Based on the entire record, Chief Judge Mishler concluded, in his memorandum decision of December 21, 1973, that the shipowner had established by a fair preponderance of the credible evidence that the employer had breached its warranty to perform the ship carpentry work in a workmanlike manner. The court s conclusion was based on its specific findings of fact that the employer had placed or dropped grease in an area normally used for passage by longshoremen; that the employer had allowed grease or other slippery substance to remain in an area used as a passageway by plaintiff and other longshoremen, thereby creating a dangerous condition and an unsafe place to work; and that the employer had failed to eliminate the “slippery condition” as required by Section 1918.91(c) of the Safety and Health Regulations for Longshoring, promulgated by the United States Department of Labor. 29 C.F.R. § 1918.91(c) (1975).

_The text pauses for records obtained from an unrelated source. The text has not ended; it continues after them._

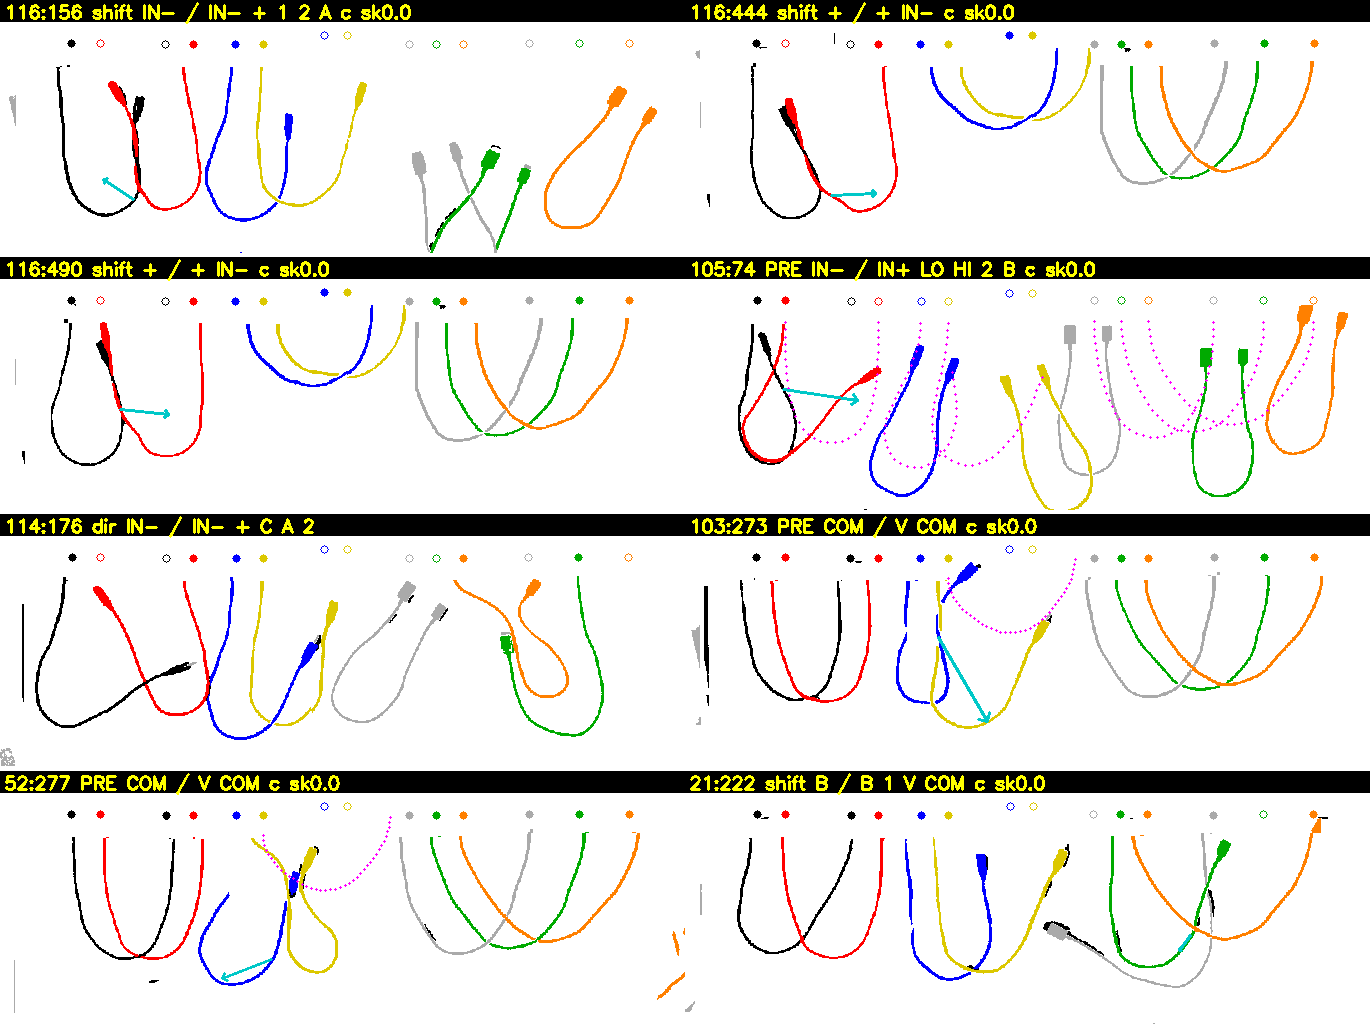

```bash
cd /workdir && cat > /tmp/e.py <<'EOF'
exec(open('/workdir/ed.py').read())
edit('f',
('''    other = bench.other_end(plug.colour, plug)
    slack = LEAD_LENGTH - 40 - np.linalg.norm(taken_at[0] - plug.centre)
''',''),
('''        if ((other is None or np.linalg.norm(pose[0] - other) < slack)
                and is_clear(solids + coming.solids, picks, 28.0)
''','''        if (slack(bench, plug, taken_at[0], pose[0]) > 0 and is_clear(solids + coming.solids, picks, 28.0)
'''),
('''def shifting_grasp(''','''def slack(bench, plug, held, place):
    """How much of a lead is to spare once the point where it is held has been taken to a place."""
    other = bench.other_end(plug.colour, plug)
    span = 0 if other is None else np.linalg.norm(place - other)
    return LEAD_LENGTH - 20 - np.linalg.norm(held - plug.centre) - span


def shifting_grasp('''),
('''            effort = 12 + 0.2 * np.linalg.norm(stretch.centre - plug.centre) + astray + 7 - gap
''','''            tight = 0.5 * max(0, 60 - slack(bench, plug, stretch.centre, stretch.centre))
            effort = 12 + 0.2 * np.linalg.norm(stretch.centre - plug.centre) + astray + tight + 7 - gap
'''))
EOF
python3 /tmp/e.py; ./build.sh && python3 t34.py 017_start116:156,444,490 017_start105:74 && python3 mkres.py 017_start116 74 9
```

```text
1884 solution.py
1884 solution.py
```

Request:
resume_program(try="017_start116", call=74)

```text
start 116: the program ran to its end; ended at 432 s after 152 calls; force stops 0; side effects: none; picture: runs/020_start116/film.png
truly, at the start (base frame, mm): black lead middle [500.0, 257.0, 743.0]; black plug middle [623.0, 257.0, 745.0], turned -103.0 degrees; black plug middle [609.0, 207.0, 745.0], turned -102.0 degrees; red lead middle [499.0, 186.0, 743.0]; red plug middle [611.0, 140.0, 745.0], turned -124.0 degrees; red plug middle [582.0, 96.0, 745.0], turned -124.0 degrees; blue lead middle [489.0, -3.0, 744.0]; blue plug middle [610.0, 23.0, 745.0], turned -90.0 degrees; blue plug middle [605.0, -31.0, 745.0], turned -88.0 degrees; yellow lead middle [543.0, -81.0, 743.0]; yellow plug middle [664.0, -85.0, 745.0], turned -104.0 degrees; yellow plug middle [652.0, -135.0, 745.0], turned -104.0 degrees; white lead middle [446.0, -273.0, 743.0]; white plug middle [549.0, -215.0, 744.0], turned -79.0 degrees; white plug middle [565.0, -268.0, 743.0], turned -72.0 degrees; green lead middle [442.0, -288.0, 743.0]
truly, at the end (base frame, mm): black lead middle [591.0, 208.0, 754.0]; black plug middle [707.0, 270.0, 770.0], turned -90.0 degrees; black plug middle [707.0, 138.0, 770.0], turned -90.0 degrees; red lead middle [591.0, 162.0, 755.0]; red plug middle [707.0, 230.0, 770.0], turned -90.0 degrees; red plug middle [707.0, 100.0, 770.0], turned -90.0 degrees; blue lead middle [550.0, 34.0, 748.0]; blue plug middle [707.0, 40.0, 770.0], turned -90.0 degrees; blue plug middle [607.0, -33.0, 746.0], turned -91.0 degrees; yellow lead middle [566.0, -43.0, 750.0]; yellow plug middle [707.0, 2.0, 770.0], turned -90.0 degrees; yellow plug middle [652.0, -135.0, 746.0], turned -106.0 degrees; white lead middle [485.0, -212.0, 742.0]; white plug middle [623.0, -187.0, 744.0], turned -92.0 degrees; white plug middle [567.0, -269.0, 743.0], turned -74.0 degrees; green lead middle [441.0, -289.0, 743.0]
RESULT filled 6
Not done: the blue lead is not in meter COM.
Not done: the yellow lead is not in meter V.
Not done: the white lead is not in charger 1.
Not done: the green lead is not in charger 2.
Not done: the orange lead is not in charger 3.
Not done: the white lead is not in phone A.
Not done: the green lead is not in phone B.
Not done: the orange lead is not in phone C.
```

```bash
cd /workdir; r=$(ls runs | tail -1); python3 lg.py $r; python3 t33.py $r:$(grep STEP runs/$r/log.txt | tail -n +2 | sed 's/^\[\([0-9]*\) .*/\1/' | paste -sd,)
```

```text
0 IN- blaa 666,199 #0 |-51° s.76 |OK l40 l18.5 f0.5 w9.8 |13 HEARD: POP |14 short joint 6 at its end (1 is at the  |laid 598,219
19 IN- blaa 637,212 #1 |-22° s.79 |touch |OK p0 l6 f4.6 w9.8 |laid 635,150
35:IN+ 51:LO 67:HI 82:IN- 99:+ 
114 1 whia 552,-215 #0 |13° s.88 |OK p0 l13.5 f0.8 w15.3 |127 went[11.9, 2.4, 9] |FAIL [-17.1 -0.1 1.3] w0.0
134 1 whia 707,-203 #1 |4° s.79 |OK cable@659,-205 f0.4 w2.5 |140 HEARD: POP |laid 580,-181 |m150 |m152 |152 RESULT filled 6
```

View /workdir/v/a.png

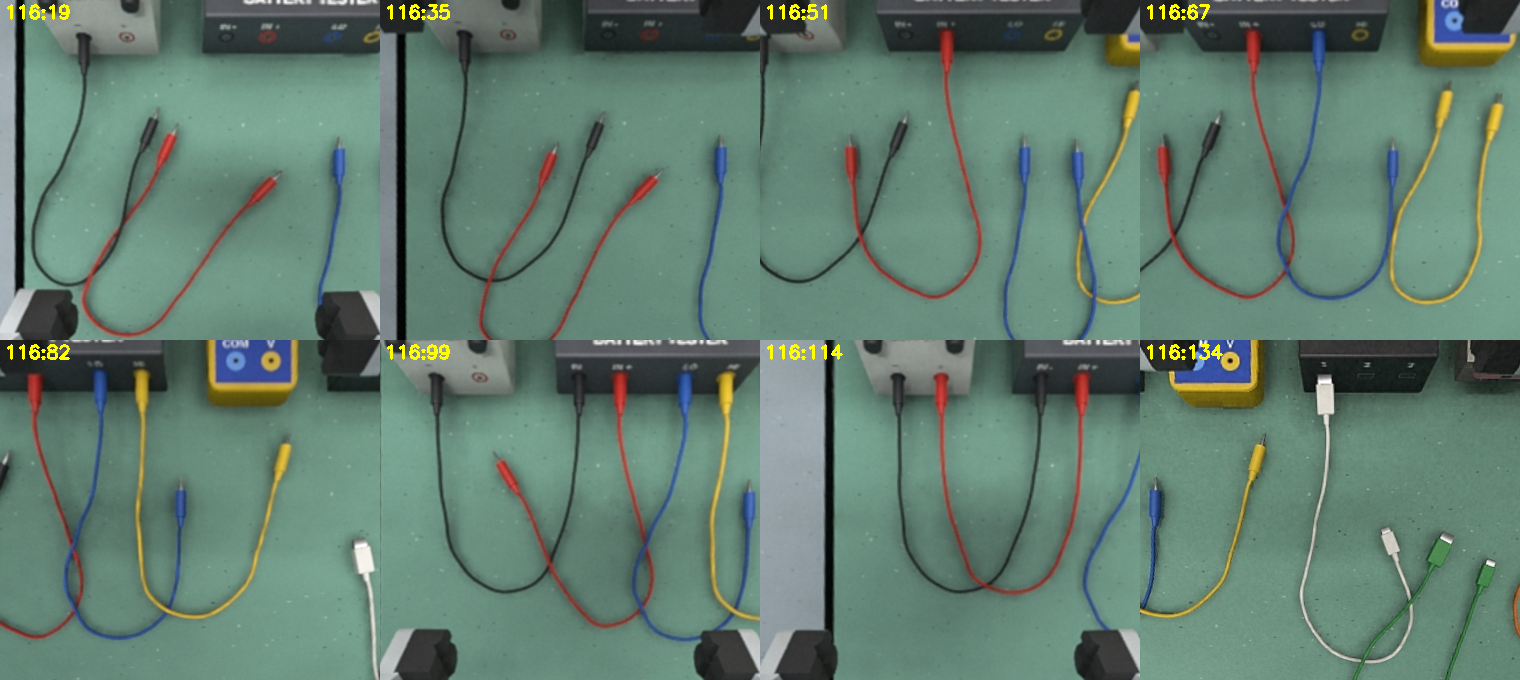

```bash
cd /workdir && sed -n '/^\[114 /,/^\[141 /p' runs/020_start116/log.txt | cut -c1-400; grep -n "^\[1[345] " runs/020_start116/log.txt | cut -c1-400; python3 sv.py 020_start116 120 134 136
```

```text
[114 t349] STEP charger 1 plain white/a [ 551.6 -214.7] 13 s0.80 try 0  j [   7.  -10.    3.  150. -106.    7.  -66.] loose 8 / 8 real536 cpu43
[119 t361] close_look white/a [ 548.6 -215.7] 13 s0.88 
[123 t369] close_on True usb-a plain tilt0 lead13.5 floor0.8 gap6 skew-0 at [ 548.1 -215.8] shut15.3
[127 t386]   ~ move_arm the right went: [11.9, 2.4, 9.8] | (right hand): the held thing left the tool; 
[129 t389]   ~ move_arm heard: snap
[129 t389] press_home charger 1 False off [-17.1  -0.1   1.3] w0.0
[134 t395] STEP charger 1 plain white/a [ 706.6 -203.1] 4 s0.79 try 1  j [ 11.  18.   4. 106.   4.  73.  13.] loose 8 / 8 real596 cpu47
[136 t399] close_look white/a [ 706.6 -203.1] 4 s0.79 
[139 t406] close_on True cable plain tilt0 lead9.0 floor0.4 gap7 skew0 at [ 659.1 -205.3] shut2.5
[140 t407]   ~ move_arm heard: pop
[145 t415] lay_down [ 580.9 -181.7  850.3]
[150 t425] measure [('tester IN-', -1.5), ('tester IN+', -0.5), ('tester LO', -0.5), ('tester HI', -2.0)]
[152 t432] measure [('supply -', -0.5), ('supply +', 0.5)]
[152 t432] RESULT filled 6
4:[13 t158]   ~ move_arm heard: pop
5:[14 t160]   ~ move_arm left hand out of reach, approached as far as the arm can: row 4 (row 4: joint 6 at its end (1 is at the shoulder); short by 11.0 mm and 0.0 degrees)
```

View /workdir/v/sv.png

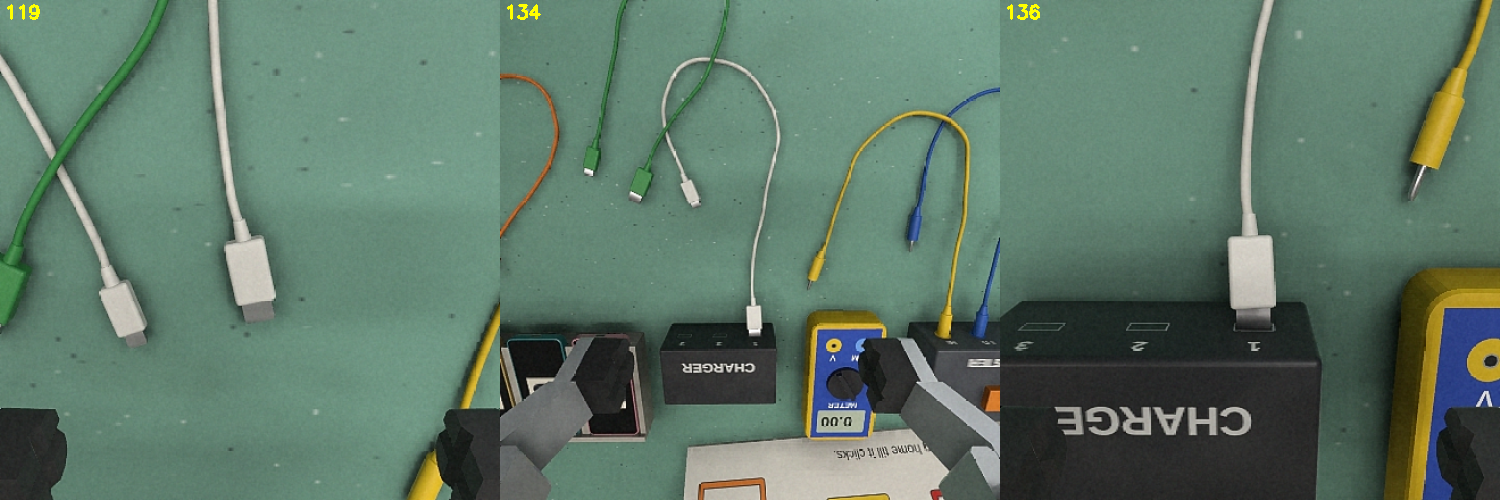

We hold, based on our careful review of the record, that Chief Judge Mishler’s findings of fact are not clearly erroneous but are supported by substantial evidence. Notwithstanding the failure of the expert witness to use the precise term “custom”, the import of his testimony was that it was a universal practice to use grease to lubricate lashing components. This evidence of custom permitted the inference that the employer used grease. That finding, in conjunction with the direct evidence that plaintiff had slipped on grease, adequately supported the critical finding that employees of plaintiff’s employer had dropped grease on the deck and that on that grease plaintiff had slipped and fallen.

Affirmed. 
      
      . Plaintiffs claim of negligence against the shipowner was dismissed by the court during trial. No cross appeal was taken from that ruling.
      The shipowner’s indemnity claim against the stevedore, International Terminal Operating Co., Inc., was discontinued during trial. There is no issue on appeal with respect to that claim.
      The $80,000 judgment in favor of plaintiff and against the shipowner, entered pursuant to Chief Judge Mishler’s memorandum of decision of December 21, 1973, has been paid by the shipowner. No appeal was taken from that part of the judgment.
     
      
      . It is axiomatic that such findings, so supported, will not be set aside unless clearly erroneous. Fed.R.Civ.P. 52(a); McAllister v. United States, 348 U.S. 19, 20-21 (1954). This is especially so when the trial court’s findings involve issues of credibility or the weight to be given to testimony, expert or otherwise. See Empire Transport, Inc. v. United States, 524 F.2d 1, 3, 4 (2 Cir. 1975); King v. Deutsche Dampfs-Ges, 523 F.2d 1042, 1045 & n. 2 (2 Cir. 1975); Interocean Shipping Co. v. National Shipping and Trading Corp., 523 F.2d 527, 534-35 (2 Cir. 1975).